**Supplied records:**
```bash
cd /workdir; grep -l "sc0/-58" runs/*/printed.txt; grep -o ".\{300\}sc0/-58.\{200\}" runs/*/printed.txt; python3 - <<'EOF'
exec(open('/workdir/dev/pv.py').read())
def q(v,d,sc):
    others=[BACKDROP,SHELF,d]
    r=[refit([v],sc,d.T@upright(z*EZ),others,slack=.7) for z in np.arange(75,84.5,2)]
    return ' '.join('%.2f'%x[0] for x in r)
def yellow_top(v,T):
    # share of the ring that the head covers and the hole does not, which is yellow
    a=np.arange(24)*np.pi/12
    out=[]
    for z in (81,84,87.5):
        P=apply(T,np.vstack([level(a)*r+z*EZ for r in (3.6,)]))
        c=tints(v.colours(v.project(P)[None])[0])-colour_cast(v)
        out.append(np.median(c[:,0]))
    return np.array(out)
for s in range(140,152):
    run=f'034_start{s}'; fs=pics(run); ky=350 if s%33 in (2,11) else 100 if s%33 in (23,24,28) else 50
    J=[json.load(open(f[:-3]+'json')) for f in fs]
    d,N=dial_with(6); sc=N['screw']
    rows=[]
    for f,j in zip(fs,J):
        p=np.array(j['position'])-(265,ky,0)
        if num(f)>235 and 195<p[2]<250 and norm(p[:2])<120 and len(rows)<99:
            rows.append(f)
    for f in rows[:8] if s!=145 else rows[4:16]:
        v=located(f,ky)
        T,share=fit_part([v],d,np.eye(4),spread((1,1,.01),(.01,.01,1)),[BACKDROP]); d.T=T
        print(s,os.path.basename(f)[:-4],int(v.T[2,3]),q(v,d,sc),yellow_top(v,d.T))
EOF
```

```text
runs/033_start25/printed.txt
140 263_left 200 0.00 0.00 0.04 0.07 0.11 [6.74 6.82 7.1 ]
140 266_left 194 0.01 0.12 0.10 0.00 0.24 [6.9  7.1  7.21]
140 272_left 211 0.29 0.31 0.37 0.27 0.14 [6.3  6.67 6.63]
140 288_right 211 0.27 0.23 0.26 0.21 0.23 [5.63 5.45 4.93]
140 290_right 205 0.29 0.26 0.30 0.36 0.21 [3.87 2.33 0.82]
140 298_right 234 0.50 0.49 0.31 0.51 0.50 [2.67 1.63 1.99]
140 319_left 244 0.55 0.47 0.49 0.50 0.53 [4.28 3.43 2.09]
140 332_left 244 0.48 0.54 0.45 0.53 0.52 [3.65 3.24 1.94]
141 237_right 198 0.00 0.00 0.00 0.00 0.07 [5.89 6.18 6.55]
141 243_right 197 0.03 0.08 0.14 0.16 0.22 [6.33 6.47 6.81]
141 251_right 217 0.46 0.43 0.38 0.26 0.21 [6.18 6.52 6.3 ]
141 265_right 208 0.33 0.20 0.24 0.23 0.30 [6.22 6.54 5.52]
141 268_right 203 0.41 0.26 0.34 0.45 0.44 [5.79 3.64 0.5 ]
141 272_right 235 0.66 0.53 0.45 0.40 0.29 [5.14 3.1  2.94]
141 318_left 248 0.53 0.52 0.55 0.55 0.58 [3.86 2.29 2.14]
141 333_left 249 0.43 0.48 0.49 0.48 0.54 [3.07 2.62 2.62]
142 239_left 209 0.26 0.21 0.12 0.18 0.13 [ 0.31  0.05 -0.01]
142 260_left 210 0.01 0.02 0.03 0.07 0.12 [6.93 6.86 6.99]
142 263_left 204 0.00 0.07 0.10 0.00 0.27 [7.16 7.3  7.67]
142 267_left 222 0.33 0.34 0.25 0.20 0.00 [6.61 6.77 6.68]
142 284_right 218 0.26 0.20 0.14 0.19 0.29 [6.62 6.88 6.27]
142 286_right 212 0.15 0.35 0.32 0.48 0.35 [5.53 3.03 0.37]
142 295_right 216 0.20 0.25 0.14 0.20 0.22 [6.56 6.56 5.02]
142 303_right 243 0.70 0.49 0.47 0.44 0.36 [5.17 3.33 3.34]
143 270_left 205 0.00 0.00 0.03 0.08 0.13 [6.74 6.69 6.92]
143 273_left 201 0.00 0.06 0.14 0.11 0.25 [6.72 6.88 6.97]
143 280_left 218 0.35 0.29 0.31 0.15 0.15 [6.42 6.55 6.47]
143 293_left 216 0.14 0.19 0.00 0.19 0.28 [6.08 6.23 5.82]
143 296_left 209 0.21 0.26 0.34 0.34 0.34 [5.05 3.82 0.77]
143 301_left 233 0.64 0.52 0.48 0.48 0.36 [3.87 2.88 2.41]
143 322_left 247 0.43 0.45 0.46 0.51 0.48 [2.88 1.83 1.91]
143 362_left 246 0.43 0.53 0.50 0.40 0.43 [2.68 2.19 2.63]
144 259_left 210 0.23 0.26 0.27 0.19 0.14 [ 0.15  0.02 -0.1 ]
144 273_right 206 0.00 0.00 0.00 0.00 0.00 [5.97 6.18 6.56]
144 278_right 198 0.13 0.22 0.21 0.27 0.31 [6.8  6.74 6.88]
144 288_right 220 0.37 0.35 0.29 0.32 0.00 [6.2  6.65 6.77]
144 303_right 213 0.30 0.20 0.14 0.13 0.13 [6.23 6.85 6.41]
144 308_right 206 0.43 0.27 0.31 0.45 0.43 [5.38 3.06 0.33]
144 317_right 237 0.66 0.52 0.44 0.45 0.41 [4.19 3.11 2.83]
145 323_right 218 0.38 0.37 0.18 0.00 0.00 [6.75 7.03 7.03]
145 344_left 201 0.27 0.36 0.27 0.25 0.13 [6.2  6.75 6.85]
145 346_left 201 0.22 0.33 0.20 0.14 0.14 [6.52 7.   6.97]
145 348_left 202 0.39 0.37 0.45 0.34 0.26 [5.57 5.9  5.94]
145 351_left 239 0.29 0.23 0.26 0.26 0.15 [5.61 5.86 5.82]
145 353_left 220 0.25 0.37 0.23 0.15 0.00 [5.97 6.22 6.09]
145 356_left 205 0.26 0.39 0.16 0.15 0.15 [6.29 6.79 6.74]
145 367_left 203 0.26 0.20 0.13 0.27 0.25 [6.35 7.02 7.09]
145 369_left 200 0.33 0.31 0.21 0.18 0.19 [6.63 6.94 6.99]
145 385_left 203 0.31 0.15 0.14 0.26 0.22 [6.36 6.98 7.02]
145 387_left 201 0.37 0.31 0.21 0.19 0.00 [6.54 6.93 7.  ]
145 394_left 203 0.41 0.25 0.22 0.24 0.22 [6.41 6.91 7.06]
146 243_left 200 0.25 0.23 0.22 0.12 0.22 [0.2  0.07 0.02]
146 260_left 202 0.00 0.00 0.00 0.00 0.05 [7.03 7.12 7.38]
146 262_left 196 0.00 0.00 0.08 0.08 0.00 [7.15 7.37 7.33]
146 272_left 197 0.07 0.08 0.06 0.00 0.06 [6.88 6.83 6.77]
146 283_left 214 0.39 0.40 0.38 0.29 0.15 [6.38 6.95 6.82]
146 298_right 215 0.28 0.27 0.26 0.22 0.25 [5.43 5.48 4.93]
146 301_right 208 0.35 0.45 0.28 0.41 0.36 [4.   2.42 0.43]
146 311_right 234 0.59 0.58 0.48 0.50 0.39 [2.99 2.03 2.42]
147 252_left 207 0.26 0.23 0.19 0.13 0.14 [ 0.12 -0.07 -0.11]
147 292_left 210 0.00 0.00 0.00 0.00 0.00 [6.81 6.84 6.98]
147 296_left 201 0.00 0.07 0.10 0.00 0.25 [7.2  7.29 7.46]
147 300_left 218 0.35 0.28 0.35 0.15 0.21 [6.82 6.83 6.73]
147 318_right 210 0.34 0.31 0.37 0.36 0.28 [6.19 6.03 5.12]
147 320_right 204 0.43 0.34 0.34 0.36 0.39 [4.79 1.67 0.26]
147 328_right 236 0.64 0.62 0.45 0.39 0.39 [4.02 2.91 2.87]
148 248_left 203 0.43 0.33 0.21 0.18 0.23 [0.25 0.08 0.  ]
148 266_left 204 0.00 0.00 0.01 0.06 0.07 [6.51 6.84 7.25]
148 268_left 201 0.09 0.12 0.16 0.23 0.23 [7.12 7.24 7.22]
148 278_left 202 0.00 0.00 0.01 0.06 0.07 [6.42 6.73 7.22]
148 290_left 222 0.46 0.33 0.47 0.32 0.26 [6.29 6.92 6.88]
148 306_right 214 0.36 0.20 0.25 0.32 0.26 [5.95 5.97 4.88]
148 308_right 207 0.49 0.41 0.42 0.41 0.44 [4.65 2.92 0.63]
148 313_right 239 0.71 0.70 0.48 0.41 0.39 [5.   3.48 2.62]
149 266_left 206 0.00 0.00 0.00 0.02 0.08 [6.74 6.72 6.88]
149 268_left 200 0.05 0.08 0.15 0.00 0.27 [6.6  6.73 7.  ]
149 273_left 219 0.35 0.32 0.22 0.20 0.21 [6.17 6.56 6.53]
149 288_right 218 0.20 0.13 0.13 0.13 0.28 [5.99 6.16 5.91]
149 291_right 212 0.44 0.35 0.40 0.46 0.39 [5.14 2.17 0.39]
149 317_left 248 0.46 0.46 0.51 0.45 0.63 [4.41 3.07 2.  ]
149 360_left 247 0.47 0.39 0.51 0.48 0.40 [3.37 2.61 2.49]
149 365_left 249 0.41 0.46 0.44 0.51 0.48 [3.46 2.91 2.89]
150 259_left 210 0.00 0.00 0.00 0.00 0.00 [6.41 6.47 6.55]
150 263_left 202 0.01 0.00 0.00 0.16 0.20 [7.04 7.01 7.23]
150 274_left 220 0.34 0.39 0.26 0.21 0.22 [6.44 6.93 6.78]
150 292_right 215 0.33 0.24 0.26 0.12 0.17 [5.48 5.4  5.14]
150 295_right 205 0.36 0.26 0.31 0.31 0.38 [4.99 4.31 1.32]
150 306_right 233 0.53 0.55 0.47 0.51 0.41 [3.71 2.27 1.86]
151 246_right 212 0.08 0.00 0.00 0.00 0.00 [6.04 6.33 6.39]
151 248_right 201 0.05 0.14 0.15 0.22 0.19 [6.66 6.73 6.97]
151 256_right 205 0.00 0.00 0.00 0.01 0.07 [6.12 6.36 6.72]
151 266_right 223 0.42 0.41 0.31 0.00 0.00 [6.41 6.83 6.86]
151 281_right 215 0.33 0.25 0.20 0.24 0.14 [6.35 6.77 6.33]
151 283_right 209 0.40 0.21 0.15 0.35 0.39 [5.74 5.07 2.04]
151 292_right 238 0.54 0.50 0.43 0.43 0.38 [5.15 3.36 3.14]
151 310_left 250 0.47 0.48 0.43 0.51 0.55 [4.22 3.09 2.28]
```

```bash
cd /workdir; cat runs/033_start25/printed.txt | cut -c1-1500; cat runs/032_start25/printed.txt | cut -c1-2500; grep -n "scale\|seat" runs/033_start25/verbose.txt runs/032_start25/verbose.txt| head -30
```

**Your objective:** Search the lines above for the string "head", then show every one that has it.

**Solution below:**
    # share of the ring that the head covers and the hole does not, which is yellow
cd /workdir; cat runs/033_start25/printed.txt | cut -c1-1500; cat runs/032_start25/printed.txt | cut -c1-2500; grep -n "scale\|seat" runs/033_start25/verbose.txt runs/032_start25/verbose.txt| head -30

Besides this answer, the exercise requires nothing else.